Airlines sometimes overbook flights. Suppose that for a plane with 100 seats, an airline takes 110 reservations. Define the random variable \(x\) as \(x=\) the number of people who actually show up for a sold-out flight on this plane

Short Answer

Expert verified
The random variable \(x\) in this exercise is a numerical representation of the outcome of a random phenomenon, namely the number of passengers showing up for a flight. The variable can take any value ranging from 0 to 110.

Step by step solution

01

Define the Random Variable

The random variable in this exercise is defined as \(x =\) the number of people who actually show up for a sold-out flight on a plane. This variable is called a random variable because its exact value is not known until the event (in this case, the actual flight) takes place. In statistical terms, a random variable is a variable whose possible values are numerical outcomes of a random phenomenon.
02

Identify the Range for the Random Variable

In this situation, the number of people who could potentially show up for the flight ranges from 0 to 110. This is because 110 reservations were made, but it's also possible that no one shows up.
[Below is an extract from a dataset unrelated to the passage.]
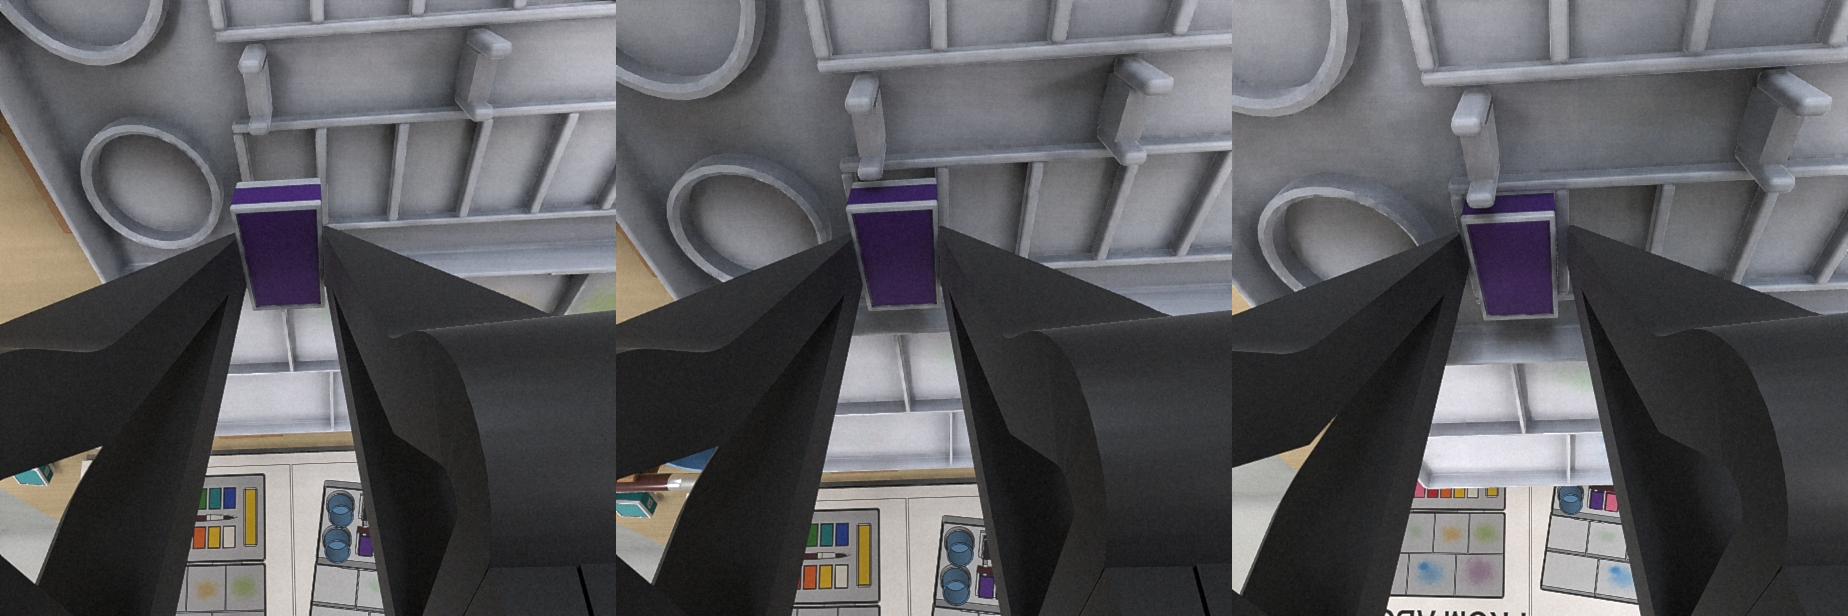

Therefore, the random variable \(x\) can take any value from 0 through 110.
03

Understand the Application of the Random Variable

In this context, the random variable \(x\) helps us analyze the situation and make predictions about the flight. For example, the airline can use the probability distribution of \(x\) to predict the likely number of passengers, plan for possible overbooking scenarios, adjust their reservations strategy, etc.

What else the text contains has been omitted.